In a lot of trading strategies on Quantopian, it is what I see. The equivalent of exiting on the first stopping time reached. And even more often below it. The below target thing is done as a side effect to the trading methodology used, the same as for the first stopping time.

We can express a price series as follows: $p(t) = p_0 + \sum_1^T \Delta p \,$ where $\sum_1^T \Delta p \,$ is the sum of all price variations after its initial price $p_0$ up to termination time $T$. The expression could be used for any trade $n$: $\;p_n(t) \cdot q_{0,\,n} = q_{0,\,n} \cdot (p_{0,\,n} + \sum_1^t \Delta p_n) $ where is somewhere between entry and exit $0 < t \le T $. And the stopping time is the exit of that n$^{th}$ trade.

What we are trying to predict is: $\Delta p = p_{t + \tau} - p_t $ representing a time-limited segment of the price series for a particular trade. Here $\tau$ represents a random time variable of undetermined length. Depending on how we slice and dice a price series, it is by adding all the pieces that we get our final result. In a timed-out exit, $\tau$ will have a fixed value (say a fixed number of days), whereas, in a price target scenario, $\tau$ will be a quasi-random variable of still undetermined length.

We could see trades as having a first hitting time at $t_0 $ following whatever code triggered its entry. And some time later, a stopping time $t_0 + \tau $ as we exit the trade.

A Critical Component

This makes it a critical component of any trading system. But, and this is a serious but, we are less than good at determining those hitting times and stopping times, especially if we trade in bulk like a hundred or more stocks at a time.
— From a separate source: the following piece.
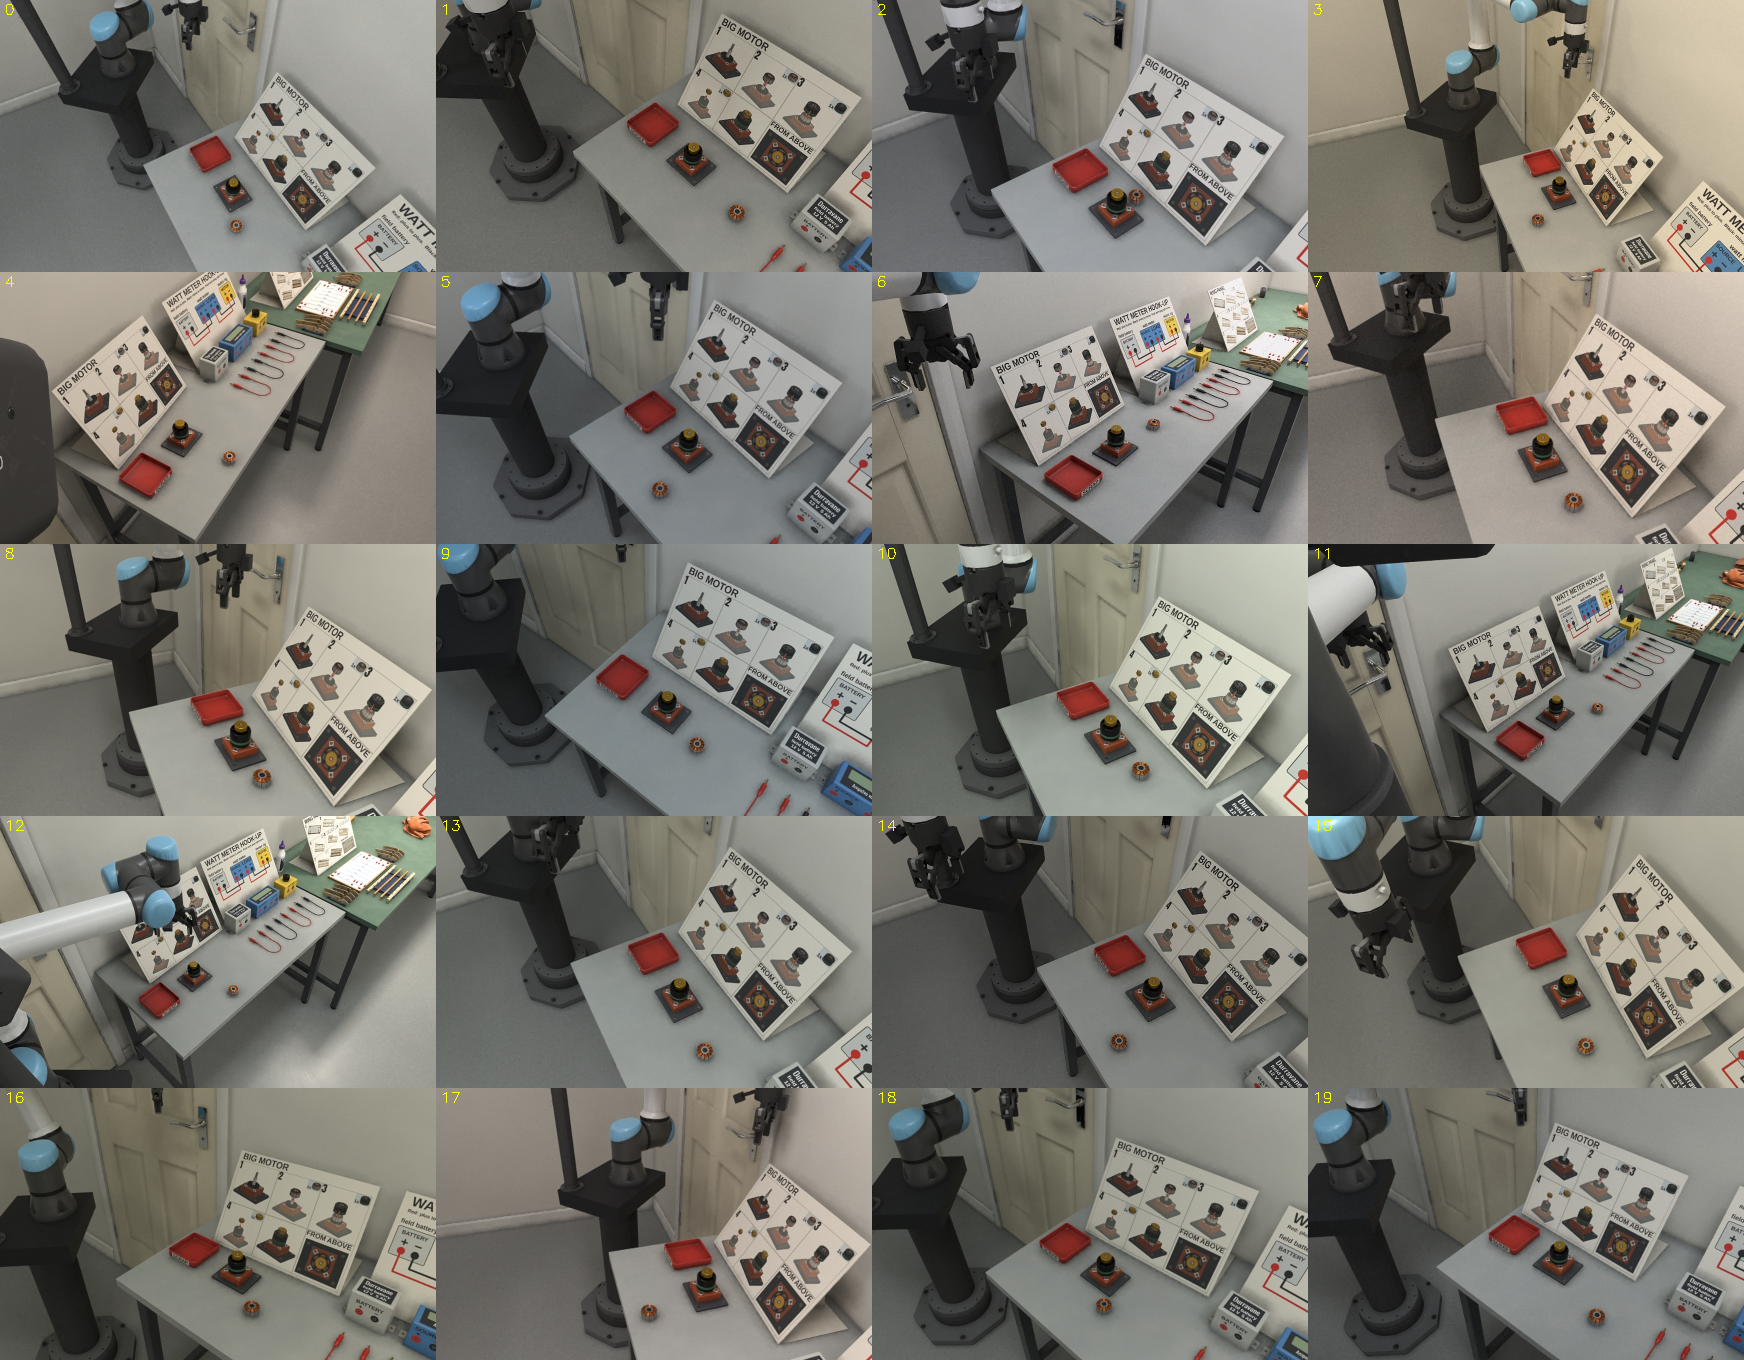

Answer the question: who many times in your last 1000 trades have you exited a trade at its highest (long) or lowest (short) price with a profit? If you did this exercise, you might find out that only a small number of trades would have qualified out of that 1000. And since you know that you will be wrong most of the time, why not push those hitting and stopping times further out of reach in order to profit even more from your trading decisions?

Some wonder, apparently not many, how could such high CAGR as presented in the first post be possible? The answer is relatively simple. It was by pushing on those self-imposed hitting and stopping time delimiters. Moving price targets higher as prices got closer. And at the same time, increasing the number of trades while raising the average net profit per trade. Also, two critical numbers in any trading strategy.

The task is especially difficult if you choose an optimizer like CVXOPT to do the trading since its main task is to flatten out volatility, seek a compromise for its set of weights, and thereby, often accepting involuntarily the below price target figures. To counterbalance this, I forced the optimizer to accept my weighing scheme which allowed share accumulation financed by continuously reinvesting trading profits in order to raise the overall CAGR.

The Need to Innovate

As trading strategy designers, it is our job to be innovative and force our strategies to do more, even if it requires strategy reengineering to do so. In the above-cited strategy, I pushed even further by adding delayed gratification. This pushed the equation toward: $\Delta p = p_{t + \tau +\kappa} - p_t $ where $\,\kappa$ represent some added time beyond the first stopping time. It means that even though your trade qualified for an exit at the first stopping time, the exit is delayed further with the average expectation that $\Delta p$ will be larger and thereby generate more profits for that trade. Notice that the shorts in that scenario were also profitable where they were mostly used for protection and capital preservation.

This is the same technique I used in my DEVX8 program, which was long-only, to raise the average net profit per trade. And raising the average net profit per trade while increasing the number of round_trip trades will result in a higher payoff matrix. Which was my goal from the start. It made $\kappa$ quite valuable.

Again, we are all faced with choices. It is up to us to design the best trading strategies we can.